Всем известно, что такое случается в сельской глуши. Жизнь течет медленно и спокойно. Что делать долгими зимними вечерами? Слушать радио да размышлять о том, какой обжора ваш сосед. Или вспоминать, как бессовестно вас надул фермер Джайлс, когда вы продавали свинью. А фермер Джайлс, сидя у камина, в свою очередь, без конца перебирает нанесенные ему обиды. Он еще не забыл, как ваш сын Эрнест перед Великим постом, в воскресенье, запустил кирпичом в его кобылу. Ну и пошло-поехало. Мне неведомо, с чего именно началась вражда Хокли и Верхнего Бличинга, но сейчас, перед Рождеством, когда всюду должны царить мир и благоволение, она была в полном разгаре. В Верхнем Бличинге только и разговору было что о предстоящей в четверг игре, вся деревня, казалось, кровожадно предвкушает это событие. В Хокли-на-Местоне царило такое же злобное оживление.
В среду я прогулялся в Хокли, чтобы посмотреть, что за люди там живут и насколько они опасные противники. Надо сказать, я пришел в ужас, потому что каждый второй из них мог бы сойти за кузнеца. Мускулы на ручищах стальные, а от разговорчиков о предстоящем соревновании, которые они вели в «Зеленой свинье», куда я инкогнито заглянул пропустить кружку пива, кровь у меня в жилах заледенела, как у всякого, чей друг собирается ввязаться в эту драку. Парни в пивной навели меня на мысль об Аттиле и гуннах, которые обсуждают подробности предстоящего набега.
Я вернулся домой и направился к Дживсу в самом решительном настроении.

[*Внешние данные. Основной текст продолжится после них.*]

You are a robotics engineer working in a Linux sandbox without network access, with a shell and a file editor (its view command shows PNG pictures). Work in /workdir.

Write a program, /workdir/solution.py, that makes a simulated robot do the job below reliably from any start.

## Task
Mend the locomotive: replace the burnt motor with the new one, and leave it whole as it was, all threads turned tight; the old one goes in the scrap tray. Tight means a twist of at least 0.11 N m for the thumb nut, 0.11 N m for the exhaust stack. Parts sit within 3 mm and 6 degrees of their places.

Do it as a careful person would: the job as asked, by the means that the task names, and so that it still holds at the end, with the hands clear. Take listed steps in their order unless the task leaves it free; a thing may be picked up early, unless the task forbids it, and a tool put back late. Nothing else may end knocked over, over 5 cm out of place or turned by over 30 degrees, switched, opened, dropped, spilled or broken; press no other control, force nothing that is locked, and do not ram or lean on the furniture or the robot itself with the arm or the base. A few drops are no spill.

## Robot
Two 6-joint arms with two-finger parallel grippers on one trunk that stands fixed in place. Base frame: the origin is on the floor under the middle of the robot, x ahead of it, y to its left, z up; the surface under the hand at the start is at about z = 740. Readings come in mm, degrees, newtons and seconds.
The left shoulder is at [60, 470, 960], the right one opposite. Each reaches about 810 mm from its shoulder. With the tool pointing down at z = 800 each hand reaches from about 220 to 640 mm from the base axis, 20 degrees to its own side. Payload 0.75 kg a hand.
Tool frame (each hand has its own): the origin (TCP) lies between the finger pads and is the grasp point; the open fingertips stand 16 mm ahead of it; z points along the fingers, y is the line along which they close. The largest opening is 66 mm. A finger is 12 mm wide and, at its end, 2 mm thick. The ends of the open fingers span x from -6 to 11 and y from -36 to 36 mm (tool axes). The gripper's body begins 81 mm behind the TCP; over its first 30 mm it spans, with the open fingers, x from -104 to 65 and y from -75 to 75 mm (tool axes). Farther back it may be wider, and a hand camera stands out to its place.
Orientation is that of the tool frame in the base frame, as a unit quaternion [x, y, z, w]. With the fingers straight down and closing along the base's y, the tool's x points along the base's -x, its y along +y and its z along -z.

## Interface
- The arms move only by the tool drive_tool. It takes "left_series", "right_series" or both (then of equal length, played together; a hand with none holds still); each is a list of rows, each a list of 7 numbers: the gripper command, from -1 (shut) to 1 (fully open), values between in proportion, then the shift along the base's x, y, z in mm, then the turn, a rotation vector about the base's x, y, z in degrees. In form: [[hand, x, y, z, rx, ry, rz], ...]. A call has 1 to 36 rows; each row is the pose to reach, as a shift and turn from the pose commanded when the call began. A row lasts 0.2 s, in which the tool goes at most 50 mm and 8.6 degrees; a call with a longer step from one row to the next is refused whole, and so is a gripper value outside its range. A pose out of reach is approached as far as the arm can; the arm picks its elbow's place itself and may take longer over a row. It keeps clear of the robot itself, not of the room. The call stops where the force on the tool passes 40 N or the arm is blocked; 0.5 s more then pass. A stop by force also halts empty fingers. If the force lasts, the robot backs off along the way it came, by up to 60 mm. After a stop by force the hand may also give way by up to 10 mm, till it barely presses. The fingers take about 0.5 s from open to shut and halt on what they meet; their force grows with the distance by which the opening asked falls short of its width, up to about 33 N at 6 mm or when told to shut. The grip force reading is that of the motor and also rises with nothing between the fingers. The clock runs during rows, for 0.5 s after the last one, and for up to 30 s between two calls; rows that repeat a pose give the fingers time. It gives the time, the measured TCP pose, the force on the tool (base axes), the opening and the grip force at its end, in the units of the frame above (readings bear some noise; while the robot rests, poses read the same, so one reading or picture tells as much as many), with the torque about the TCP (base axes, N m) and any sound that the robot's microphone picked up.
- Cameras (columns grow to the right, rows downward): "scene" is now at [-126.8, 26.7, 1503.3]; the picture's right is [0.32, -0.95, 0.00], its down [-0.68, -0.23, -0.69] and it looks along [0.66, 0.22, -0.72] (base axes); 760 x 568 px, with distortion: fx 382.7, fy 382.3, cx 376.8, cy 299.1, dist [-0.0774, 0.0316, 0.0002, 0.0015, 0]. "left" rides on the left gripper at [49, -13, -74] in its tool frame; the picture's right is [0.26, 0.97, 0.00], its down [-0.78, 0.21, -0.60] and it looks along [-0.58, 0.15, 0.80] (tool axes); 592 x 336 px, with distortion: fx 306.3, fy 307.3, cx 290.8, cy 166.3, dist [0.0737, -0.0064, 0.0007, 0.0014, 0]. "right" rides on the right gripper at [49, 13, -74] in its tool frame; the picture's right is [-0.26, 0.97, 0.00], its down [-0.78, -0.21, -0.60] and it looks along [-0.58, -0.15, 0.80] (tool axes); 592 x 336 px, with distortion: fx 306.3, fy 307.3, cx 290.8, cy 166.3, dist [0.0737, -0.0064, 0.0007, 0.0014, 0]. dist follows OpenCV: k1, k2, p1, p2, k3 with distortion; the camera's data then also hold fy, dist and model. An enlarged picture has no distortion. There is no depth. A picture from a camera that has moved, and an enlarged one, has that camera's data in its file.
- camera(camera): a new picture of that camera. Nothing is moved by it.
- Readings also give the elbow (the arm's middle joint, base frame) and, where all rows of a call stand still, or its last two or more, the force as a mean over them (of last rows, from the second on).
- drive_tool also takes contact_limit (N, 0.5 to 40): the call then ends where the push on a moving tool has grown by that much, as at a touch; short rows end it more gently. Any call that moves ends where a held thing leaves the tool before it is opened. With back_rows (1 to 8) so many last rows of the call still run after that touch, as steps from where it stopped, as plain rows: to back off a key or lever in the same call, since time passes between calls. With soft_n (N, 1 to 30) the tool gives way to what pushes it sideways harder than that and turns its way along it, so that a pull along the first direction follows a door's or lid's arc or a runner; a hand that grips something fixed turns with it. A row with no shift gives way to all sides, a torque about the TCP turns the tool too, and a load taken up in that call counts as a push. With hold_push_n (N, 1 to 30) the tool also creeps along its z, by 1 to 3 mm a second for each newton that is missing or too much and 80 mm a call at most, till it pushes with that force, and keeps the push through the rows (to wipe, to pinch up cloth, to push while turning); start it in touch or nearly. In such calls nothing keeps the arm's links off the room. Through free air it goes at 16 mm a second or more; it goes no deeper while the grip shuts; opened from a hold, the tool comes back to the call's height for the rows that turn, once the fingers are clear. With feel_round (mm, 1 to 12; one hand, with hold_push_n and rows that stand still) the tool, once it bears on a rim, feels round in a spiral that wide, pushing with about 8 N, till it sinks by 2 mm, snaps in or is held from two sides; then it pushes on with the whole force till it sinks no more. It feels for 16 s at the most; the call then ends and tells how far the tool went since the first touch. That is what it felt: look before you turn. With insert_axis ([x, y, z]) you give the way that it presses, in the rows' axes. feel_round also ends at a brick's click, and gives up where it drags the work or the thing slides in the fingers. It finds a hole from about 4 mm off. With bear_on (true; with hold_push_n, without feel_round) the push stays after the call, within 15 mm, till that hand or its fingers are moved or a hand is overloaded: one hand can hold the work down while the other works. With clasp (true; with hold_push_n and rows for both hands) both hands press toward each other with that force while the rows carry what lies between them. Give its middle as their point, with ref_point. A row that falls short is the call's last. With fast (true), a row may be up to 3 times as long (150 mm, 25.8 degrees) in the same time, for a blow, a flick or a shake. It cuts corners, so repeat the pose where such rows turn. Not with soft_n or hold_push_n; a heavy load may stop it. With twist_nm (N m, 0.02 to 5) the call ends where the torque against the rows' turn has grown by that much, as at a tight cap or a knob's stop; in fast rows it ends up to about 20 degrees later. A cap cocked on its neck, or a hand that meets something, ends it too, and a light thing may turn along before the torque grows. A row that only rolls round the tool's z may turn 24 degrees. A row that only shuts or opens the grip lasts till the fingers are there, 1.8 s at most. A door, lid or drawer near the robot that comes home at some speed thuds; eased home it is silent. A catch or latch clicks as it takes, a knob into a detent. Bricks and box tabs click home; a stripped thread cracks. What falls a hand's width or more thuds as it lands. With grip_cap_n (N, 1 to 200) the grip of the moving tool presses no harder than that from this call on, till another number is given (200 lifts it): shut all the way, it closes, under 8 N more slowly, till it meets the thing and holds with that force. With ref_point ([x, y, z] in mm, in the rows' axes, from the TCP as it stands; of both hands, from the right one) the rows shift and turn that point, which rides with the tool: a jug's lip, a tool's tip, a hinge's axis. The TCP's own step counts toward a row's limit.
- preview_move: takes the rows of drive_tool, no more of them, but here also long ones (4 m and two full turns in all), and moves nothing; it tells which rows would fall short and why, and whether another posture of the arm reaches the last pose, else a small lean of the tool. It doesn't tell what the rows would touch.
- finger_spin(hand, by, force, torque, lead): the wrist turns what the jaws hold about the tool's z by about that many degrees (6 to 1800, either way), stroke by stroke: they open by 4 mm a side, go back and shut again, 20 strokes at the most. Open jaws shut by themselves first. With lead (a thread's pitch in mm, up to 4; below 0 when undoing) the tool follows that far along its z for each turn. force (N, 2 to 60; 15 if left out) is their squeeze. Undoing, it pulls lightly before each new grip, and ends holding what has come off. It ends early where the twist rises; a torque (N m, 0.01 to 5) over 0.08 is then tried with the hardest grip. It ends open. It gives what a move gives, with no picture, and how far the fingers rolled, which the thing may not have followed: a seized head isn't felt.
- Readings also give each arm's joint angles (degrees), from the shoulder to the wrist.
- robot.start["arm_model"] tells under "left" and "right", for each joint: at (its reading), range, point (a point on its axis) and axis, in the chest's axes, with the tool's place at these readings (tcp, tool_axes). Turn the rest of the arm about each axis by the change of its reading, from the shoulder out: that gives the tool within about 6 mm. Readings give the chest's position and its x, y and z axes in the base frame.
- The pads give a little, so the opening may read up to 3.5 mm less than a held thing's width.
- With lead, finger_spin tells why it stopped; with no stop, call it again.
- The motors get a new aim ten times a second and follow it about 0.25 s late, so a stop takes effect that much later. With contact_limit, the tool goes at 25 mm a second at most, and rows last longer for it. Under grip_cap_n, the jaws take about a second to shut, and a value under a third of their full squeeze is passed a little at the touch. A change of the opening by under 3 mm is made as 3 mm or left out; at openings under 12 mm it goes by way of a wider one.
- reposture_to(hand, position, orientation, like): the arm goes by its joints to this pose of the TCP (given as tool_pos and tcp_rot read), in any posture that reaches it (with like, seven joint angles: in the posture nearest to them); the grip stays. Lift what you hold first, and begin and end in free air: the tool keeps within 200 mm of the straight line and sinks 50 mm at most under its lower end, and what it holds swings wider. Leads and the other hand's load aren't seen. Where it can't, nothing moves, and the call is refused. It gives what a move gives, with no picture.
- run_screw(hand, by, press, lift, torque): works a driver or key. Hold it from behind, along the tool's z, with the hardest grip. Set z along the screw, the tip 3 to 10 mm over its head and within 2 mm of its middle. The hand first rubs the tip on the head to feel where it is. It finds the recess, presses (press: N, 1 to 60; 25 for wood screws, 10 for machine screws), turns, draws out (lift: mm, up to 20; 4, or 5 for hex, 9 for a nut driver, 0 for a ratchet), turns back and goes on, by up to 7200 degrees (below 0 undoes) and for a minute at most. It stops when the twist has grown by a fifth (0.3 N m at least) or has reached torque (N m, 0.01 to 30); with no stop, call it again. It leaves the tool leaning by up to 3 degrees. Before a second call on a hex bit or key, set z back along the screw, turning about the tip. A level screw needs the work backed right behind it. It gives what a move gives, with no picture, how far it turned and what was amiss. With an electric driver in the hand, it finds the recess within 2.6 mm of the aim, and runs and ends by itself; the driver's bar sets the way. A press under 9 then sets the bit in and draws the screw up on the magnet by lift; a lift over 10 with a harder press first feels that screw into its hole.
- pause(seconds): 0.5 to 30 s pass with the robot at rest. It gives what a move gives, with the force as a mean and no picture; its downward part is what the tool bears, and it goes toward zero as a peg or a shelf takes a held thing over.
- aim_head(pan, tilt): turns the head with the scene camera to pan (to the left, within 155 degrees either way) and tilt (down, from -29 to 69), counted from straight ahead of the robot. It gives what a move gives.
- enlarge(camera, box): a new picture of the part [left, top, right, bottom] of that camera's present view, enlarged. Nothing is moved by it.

– Дживс, – начал я, – вы без конца чистите и утюжите мою одежду и потому лучше, чем кто-либо, понимаете, как я пострадал от рук Таппи Глоссопа. Думаю, я вправе радоваться тому, что небесный гнев вскоре разразится над ним, так что мало не покажется. Но по-моему, в данном случае небеса слегка перестарались. Я не согласен с ними насчет наказания для Таппи. Даже в минуту самого страшного гнева я не желал, чтобы его прикончили. А в Хокли-на-Местоне, насколько я понял, намерены позаботиться о том, чтобы завалить работой местного гробовщика. Один парень, этакий рыжий громила, которого я сегодня видел в «Зеленой свинье», по-моему, просто состоит в компаньонах у этого гробовщика. Дживс, мы должны действовать, действовать немедленно и энергично. Мы должны спасти Таппи вопреки его воле.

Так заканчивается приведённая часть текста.